Cat Age in Human Years Calculator

Convert your cat's age to the equivalent human age

Convert your cat's age to human years using the AAFP and AAHA feline life-stage guidelines: 15 human years for the first cat year, 24 by year two, then about four human years per cat year. Shows your cat's life stage too. For cat owners and veterinary clients. It runs free in your browser on Gera Tools, with nothing uploaded.

Last updated Source: Gera Tools

How do cat years map to human years?

The first year of a cat's life equals about 15 human years and the second adds another nine, reaching 24 by age two.
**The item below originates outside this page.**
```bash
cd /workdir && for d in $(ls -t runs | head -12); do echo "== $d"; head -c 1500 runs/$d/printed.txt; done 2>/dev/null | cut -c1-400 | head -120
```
After that each additional cat year is roughly four human years, so a 10-year-old cat is about 56 in human terms.

How old is your cat, really?

Cats pack an enormous amount of growing-up into their first two years, then settle into a steadier pace. The simple “times seven” trick badly underestimates a young cat and overestimates an old one. This calculator uses the feline life-stage method endorsed by the American Association of Feline Practitioners and the American Animal Hospital Association.

How it works

The conversion is piecewise rather than a single multiplier:

  • The first cat year equals 15 human years.
  • The second cat year adds 9 more, so age two equals 24 human years.
  • Every year after that adds about 4 human years.

So the formula for a cat older than two is:

human age = 24 + (cat age − 2) × 4

The tool also reports the recognised life stage — kitten under six months, junior up to two years, prime to seven, mature to eleven, senior to fifteen, and geriatric beyond — so you can match care to the stage.

Example

A 6-year-old cat: 24 + (6 − 2) × 4 = 24 + 16 = 40 human years, in the prime/adult stage. A 14-year-old cat: 24 + 12 × 4 = 72 human years, firmly senior.

Notes

Use the human-equivalent age to put your cat’s health in context, but rely on your vet for screening schedules. Mature, senior, and geriatric cats benefit from twice-yearly check-ups and bloodwork to catch kidney, thyroid, and dental issues early.

Life stages and what they mean for care

The human-equivalent age tells you more than just a number — it maps your cat to the right stage of veterinary care:

Life stageCat ageHuman equivalentKey care focus
KittenUnder 6 monthsUp to ~10 human yearsVaccines, spay/neuter, socialisation
Junior6 months – 2 years10 – 24 human yearsDental baseline, diet for growth
Prime3 – 6 years~28 – 40 human yearsAnnual wellness checks, weight monitoring
Mature7 – 10 years~44 – 56 human yearsBlood pressure checks, dental cleaning
Senior11 – 14 years~60 – 72 human yearsTwice-yearly blood panels, thyroid screening
Geriatric15 years and over~76 human years and overPain management, kidney and mobility monitoring

Why the “times seven” rule falls short

The popular idea that one cat year equals seven human years comes from taking an average human lifespan (around 70) and an average cat lifespan (around 10) and dividing one by the other. It flattens a curve that is anything but straight. A six-month-old kitten is already sexually mature and nearly adult-sized — closer to a 10-year-old child than a five-year-old — while a 15-year-old cat has aged far beyond the 105-human-year equivalent the rule would suggest. The life-stage method captures this non-linear arc accurately.

A note on breed and lifestyle

The conversion applies the same formula to all cats regardless of breed, but actual lifespan varies. Indoor-only cats typically live longer than outdoor cats. Some breeds — Siamese and Maine Coons among them — are known for longevity, while others have breed-specific health timelines. The human-equivalent age is a useful frame for general care and conversation, but your vet’s knowledge of your cat’s specific history and breed traits should always guide clinical decisions.